PLEASE READ BEFORE SIGNING:
With completion of this Application for Employment an investigative consumer report may be prepared whereby information is obtained through reference interviews with your former employers and friends, or other acquaintances. Such an inquiry would include information as to character, general reputation and personal characteristics. You have the right to make these request (whether oral or written) within a reasonable period of time to receive additional detailed information about the nature and scope of this investigation.
I authorize you to communicate with persons listed as references, former employers, and any others with whom you desire to check, unless I specifically state such persons as current employers not to contact that may cause tension with my employment. YOU ARE HEREBY AUTHORIZED TO MAKE ANY INVESTIGATION OF MY PERSONAL EMPLOYMENT, FINANCIAL OR ANY OTHER RELATED MATTERS CONSIDERED NECESSARY. I HEREBY RELEASE EMPLOYERS, SCHOOLS, PHYSICANS OR PERSONS FROM ALL LIABLITY IN RESPONDING TO INQUIRIES IN CONNECTION WITH MY APPLICATION – this will be done in compliance with the Fair Credit Reporting Act of 1970 and the Consumer Credit Reporting Reform Act Of 1996. I also understand that a SLED check will be completed prior to my employment offer. Under the Code of Laws for SC, I understand I must comply with Title 40 Chapter 80 Section 40-80-20 of the Code of Laws of South Carolina for Employment of Firefighters.
I also understand I must supply a copy of my driver’s license and driving record for purposes of insurability to drive Reidville Area Fire District’s Emergency Apparatus.
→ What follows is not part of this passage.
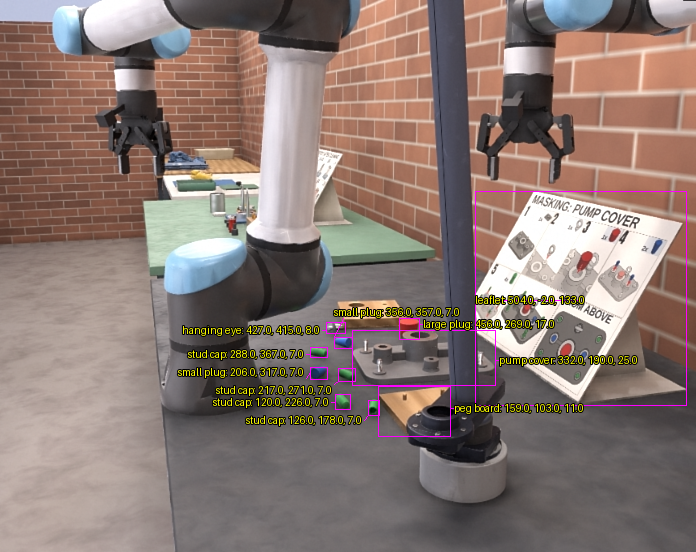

If employed, I agree to engage in no outside activity which would involve a material conflict of interest with, or which could reflect adversely on Reidville Area Fire District (here after known as “the Company”). I understand this decision is to rest with the Company.
If employed, I agree to hold in strictest confidence any information concerning the Company which may come to my knowledge. In consideration of my employment, if I am employed, I agree to conform to the employment policies of the Company, and I understand that my employment and compensation can be terminated, with or without notice, at any time, at the option of either the Company or myself.
I understand that completion of this Application for Employment does not guarantee that I have been employed by the Company.
I hereby affirm that my answers to these statements and questions are true and correct to the best of my knowledge. I have not knowingly withheld any fact or circumstance that would, if disclosed, affect my application unfavorably.
I understand that any misrepresentation, deception, or false statement made in this Employment Application may result in my not being considered for employment, and if not discovered by the Company until after my becoming employed, is grounds for, and may result in, my immediate termination.
I understand that the Company requires the successful completion of a urinalysis for drug testing purposes and/or a blood alcohol test as a condition of employment. By submitting this Application for Employment, I hereby consent to either or both of said tests, at the Company's discretion.
I UNDERSTAND THAT THIS APPLICATION WILL REMAIN ACTIVE FOR SIX (6) MONTHS.